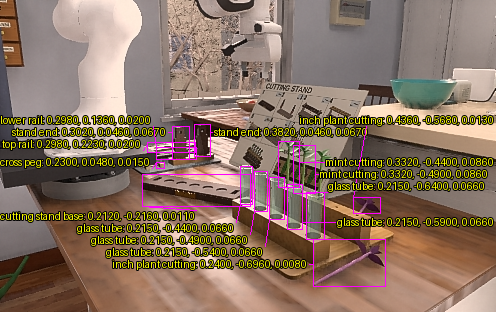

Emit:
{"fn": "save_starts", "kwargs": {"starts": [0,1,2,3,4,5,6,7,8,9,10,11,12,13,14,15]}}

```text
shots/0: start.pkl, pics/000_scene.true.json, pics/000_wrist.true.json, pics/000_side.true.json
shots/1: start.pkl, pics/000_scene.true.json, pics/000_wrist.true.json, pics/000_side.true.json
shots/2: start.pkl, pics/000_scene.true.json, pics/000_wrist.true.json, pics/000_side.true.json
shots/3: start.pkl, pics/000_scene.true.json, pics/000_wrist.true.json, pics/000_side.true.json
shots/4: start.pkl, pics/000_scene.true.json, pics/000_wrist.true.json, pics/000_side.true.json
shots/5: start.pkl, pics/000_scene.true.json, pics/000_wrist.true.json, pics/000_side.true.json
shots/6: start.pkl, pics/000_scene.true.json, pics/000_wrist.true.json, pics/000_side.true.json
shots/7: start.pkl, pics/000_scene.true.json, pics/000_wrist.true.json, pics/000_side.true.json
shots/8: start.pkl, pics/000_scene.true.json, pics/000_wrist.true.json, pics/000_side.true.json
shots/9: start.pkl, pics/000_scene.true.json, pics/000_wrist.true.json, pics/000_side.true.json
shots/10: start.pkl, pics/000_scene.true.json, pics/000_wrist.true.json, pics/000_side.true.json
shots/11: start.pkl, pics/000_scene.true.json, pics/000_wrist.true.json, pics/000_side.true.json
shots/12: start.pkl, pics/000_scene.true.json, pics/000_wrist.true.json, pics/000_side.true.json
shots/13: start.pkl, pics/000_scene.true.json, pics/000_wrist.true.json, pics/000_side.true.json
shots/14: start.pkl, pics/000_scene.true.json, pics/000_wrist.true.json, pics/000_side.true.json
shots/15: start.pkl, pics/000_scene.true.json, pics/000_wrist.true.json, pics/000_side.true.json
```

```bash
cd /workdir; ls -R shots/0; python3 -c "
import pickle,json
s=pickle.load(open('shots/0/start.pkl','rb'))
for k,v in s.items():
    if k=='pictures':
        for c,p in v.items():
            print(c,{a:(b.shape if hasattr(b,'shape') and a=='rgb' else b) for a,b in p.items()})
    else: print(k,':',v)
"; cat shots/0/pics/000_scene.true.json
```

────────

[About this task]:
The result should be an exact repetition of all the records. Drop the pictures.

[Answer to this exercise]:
Emit:
{"fn": "save_starts", "kwargs": {"starts": [0,1,2,3,4,5,6,7,8,9,10,11,12,13,14,15]}}

```text
shots/0: start.pkl, pics/000_scene.true.json, pics/000_wrist.true.json, pics/000_side.true.json
shots/1: start.pkl, pics/000_scene.true.json, pics/000_wrist.true.json, pics/000_side.true.json
shots/2: start.pkl, pics/000_scene.true.json, pics/000_wrist.true.json, pics/000_side.true.json
shots/3: start.pkl, pics/000_scene.true.json, pics/000_wrist.true.json, pics/000_side.true.json
shots/4: start.pkl, pics/000_scene.true.json, pics/000_wrist.true.json, pics/000_side.true.json
shots/5: start.pkl, pics/000_scene.true.json, pics/000_wrist.true.json, pics/000_side.true.json
shots/6: start.pkl, pics/000_scene.true.json, pics/000_wrist.true.json, pics/000_side.true.json
shots/7: start.pkl, pics/000_scene.true.json, pics/000_wrist.true.json, pics/000_side.true.json
shots/8: start.pkl, pics/000_scene.true.json, pics/000_wrist.true.json, pics/000_side.true.json
shots/9: start.pkl, pics/000_scene.true.json, pics/000_wrist.true.json, pics/000_side.true.json
shots/10: start.pkl, pics/000_scene.true.json, pics/000_wrist.true.json, pics/000_side.true.json
shots/11: start.pkl, pics/000_scene.true.json, pics/000_wrist.true.json, pics/000_side.true.json
shots/12: start.pkl, pics/000_scene.true.json, pics/000_wrist.true.json, pics/000_side.true.json
shots/13: start.pkl, pics/000_scene.true.json, pics/000_wrist.true.json, pics/000_side.true.json
shots/14: start.pkl, pics/000_scene.true.json, pics/000_wrist.true.json, pics/000_side.true.json
shots/15: start.pkl, pics/000_scene.true.json, pics/000_wrist.true.json, pics/000_side.true.json
```

```bash
cd /workdir; ls -R shots/0; python3 -c "
import pickle,json
s=pickle.load(open('shots/0/start.pkl','rb'))
for k,v in s.items():
    if k=='pictures':
        for c,p in v.items():
            print(c,{a:(b.shape if hasattr(b,'shape') and a=='rgb' else b) for a,b in p.items()})
    else: print(k,':',v)
"; cat shots/0/pics/000_scene.true.json
```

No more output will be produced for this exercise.